Uh... rasanya lelah sekali. Anda perlu ”obat bius” – untuk menahan rasa sakit – hingga amanah yang dibebankan, bisa sampai ke garis finish. Walau tercobak-cabik pakaian, walau kulit tergores penuh luka, walau muka hitam berlumur lumpur – anda harus bawa bendera perang dan menancapkannya di garis yang telah disepakati.

Di tengah badai yang bisa menyurukan semangat, hiburlah diri anda, dengan memikirkan ”warisan” yang dapat anda berikan kepada seluruh project stakeholder dan masyarakat sekitar. Bayangkan gedung-gedung kuliah yang megah, yang nantinya dapat dinikmati oleh mahasiswa yang mendemo anda, bayangkan komputer-komputer yang dilengkapi koneksi ke internet yang bisa dipakai oleh dosen-dosen yang mencaci maki anda, bayangkan ruang pimpinan yang layak dan terhormat, bagi dekan-dekan yang meremehkan kemampuan Anda.

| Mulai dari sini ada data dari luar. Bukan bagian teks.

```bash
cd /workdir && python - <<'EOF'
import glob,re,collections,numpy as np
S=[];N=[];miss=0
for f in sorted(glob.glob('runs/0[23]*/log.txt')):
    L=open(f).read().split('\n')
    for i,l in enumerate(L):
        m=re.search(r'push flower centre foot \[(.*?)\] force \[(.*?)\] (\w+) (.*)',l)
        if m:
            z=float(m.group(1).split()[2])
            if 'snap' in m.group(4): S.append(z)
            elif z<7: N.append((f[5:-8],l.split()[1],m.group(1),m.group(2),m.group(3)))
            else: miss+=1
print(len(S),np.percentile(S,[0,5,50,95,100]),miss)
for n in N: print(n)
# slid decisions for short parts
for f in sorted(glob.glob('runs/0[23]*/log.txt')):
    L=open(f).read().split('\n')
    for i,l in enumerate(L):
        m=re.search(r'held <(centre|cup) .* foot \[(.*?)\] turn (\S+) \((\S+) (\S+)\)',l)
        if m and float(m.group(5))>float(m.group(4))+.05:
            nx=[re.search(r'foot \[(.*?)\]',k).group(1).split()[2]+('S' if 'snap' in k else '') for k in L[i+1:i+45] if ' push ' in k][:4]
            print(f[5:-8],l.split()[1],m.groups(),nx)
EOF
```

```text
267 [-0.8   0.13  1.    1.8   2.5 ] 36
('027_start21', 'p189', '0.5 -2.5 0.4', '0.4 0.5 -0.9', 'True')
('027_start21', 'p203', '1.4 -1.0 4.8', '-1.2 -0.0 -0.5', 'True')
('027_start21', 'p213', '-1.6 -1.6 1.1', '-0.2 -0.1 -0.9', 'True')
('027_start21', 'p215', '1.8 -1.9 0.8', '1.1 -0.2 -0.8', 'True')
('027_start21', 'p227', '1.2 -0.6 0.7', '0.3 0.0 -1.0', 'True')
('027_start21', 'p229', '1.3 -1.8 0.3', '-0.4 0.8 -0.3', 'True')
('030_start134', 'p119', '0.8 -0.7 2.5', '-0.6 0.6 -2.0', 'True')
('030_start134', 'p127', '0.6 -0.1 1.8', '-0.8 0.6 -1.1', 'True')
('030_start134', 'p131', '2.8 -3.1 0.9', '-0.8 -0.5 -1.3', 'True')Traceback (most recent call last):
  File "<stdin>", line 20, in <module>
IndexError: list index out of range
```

Anda akan mewariskan sesuatu yang permanen, walau anda telah tiada, berpuluh tahun kemudian. Hasil keringat, ketabahan anda menerima cacian, ketebalan telinga anda dalam mendengar cibiran, akan terbayar di masa datang, karena anda telah memperbaiki kehidupan orang-orang, karena outcome dari proyek yang anda tangani. Tentu akan lebih indah lagi, ketika orang-orang dalam institusi anda, menggunakan hasil karya anda untuk menghasilkan karya-karya lain yang lebih berarti.

Sodara-sodara, ini belum tentu diartikan untuk mencari ketenaran, pengaruh atau tumpukan kekayaan, akan tetapi, yang akan lebih membahagiakan adalah, akan banyak orang yang melanjutkan misi anda, karena outcome dari proyek anda telah menjadi sarana utama agar orang lain mampu mengembangkan diri. Warisan anda akan dikenang sepanjang masa.

Mengelola proyek pastilah menemui banyak masalah, semoga tabah, dan selalu ingatlah outcome yang anda akan ”wariskan” pada institusi anda. Jadikanlah impian tentang kemajuan yang akan terjadi, menjadi obat bius yang mampu menahan rasa sakit akibat tusukan kerikil kecil dalam perjalanan menuju pelabuhan tujuan.

Maju terus pantang mundur. Merdeka !!!